La emancipación no siempre llega a la misma edad ni de la misma forma. Para muchos jóvenes, alcanzar la mayoría de edad significa libertad, proyectos y sueños acompañados de redes familiares que sostienen cada paso. Pero para otros, la realidad es distinta: cumplir 18 años implica enfrentarse de golpe a la vida adulta, sin apoyo familiar ni referentes que orienten el camino.
Ese es el caso de los jóvenes extutelados. Tras pasar su infancia y adolescencia bajo la tutela de la administración, deben comenzar una etapa crucial cargada de decisiones que marcarán su futuro: dónde vivir, cómo estudiar o trabajar, cómo gestionar sus recursos económicos y, sobre todo, cómo construir una red de apoyo que les permita crecer.
En este contexto nace el proyecto JEM+18, cuyo objetivo es ofrecer acompañamiento integral a jóvenes que han estado tutelados por el sistema de protección y que, al cumplir la mayoría de edad, necesitan un impulso para iniciar su vida de manera autónoma. Vivienda, formación, empleo, apoyo psicológico y actividades comunitarias son algunos de los pilares de este programa.
La importancia de los respiros emocionales
Dentro de este proceso de emancipación, no todo son trámites, estudios o trabajo. La salud emocional también juega un papel fundamental.
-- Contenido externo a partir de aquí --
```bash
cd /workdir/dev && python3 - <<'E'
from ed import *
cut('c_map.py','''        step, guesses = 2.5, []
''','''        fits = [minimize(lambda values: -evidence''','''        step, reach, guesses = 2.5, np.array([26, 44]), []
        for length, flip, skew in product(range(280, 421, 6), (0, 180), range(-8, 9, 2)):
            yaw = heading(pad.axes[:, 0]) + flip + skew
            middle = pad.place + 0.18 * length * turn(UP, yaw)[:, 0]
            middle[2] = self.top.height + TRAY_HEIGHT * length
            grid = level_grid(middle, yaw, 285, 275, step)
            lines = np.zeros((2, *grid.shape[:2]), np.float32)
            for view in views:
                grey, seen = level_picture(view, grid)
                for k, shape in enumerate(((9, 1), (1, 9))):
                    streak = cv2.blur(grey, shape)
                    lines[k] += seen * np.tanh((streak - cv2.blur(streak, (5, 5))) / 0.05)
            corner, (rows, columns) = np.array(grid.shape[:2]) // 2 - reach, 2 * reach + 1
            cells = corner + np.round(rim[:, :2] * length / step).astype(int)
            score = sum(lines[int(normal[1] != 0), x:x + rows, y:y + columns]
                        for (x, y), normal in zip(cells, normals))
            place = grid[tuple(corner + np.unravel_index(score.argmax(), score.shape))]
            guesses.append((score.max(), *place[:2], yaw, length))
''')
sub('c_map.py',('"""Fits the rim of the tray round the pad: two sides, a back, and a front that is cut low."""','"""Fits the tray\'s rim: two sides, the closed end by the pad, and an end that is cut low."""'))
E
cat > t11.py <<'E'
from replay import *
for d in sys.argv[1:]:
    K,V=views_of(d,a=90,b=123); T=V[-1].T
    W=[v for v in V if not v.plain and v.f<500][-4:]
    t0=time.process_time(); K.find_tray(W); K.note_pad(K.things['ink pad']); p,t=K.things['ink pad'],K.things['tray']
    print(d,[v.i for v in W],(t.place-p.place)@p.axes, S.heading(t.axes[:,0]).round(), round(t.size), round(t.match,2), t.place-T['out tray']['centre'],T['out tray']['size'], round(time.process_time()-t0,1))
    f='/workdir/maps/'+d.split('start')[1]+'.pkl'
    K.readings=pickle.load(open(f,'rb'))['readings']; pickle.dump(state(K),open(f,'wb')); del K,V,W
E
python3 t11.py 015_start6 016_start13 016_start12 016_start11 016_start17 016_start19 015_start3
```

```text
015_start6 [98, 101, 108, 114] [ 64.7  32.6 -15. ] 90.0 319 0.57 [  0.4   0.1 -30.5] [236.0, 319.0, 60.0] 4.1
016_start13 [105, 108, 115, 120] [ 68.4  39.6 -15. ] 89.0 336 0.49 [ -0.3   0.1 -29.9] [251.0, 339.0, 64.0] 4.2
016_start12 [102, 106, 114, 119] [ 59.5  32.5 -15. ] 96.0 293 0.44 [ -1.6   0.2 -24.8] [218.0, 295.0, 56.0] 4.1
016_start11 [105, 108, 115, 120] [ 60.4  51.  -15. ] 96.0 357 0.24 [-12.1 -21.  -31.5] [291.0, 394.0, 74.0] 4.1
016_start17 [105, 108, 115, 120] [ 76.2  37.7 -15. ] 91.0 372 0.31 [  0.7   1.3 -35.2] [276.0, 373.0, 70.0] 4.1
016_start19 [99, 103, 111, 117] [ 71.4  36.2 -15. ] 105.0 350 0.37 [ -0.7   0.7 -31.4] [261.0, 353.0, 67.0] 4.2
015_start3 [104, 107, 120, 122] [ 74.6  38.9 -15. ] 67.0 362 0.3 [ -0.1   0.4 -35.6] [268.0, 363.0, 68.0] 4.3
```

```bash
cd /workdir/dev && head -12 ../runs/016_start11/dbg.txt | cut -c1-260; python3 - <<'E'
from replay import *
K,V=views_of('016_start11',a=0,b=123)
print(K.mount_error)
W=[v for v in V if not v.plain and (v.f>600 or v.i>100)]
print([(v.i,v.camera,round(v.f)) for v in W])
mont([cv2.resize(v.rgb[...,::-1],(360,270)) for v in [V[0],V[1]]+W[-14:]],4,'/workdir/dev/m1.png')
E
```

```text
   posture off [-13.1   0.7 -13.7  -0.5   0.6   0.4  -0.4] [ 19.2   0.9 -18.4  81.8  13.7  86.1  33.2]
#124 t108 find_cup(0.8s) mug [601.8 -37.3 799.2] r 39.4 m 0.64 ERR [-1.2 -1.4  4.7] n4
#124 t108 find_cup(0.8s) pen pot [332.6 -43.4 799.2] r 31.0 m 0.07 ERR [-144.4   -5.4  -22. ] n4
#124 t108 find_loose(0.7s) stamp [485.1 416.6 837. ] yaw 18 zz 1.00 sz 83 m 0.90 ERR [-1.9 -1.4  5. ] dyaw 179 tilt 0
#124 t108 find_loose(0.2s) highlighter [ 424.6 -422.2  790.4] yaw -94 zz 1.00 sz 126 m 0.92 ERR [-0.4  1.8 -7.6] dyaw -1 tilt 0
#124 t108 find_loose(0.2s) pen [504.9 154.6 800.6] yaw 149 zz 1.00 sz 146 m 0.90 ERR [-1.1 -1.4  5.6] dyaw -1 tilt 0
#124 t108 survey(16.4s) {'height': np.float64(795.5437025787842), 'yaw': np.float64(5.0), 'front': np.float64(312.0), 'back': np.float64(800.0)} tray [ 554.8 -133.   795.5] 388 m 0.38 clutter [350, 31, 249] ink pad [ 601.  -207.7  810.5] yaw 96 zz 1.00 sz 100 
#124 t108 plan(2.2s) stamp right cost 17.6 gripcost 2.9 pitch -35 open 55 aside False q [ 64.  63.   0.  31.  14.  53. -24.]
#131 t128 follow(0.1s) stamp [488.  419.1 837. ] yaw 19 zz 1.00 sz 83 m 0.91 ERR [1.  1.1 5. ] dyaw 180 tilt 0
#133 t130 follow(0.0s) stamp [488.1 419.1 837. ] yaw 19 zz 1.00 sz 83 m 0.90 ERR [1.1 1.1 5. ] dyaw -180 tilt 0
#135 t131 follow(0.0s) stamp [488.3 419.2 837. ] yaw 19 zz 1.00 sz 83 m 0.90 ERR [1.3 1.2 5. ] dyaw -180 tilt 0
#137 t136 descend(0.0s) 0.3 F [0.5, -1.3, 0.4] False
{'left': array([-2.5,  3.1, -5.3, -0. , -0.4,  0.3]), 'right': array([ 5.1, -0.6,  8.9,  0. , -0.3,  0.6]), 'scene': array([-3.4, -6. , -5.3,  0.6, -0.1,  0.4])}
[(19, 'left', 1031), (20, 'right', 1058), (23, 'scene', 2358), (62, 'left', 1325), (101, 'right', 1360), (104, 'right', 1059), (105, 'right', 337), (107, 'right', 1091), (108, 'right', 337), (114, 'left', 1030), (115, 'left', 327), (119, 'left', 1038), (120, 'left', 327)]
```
Para crecer, aprender y enfrentarse a los retos de la vida adulta, es imprescindible encontrar espacios de respiro donde poder sentirse simplemente jóvenes.
Un ejemplo muy significativo ha sido una actividad grupal en el cine, donde varios chicos y chicas participantes del programa compartieron una tarde diferente.
Palomitas, risas y la magia de una sala oscura con la pantalla iluminada bastaron para crear un ambiente de normalidad que muchos de ellos no experimentan a menudo. Por unas horas, no existieron los papeles, las entrevistas de trabajo o la presión de organizar su futuro. Solo existió el presente, con la sencillez de disfrutar como cualquier otro joven de su edad.
Uno de los participantes lo expresó con claridad:
🗣️ “Hacía tiempo que no me sentía tan tranquilo, solo disfrutando.”
Palabras que reflejan la necesidad de estos espacios. Porque la emancipación no solo se construye con trámites y recursos, también con momentos que alimentan la autoestima y la sensación de pertenencia.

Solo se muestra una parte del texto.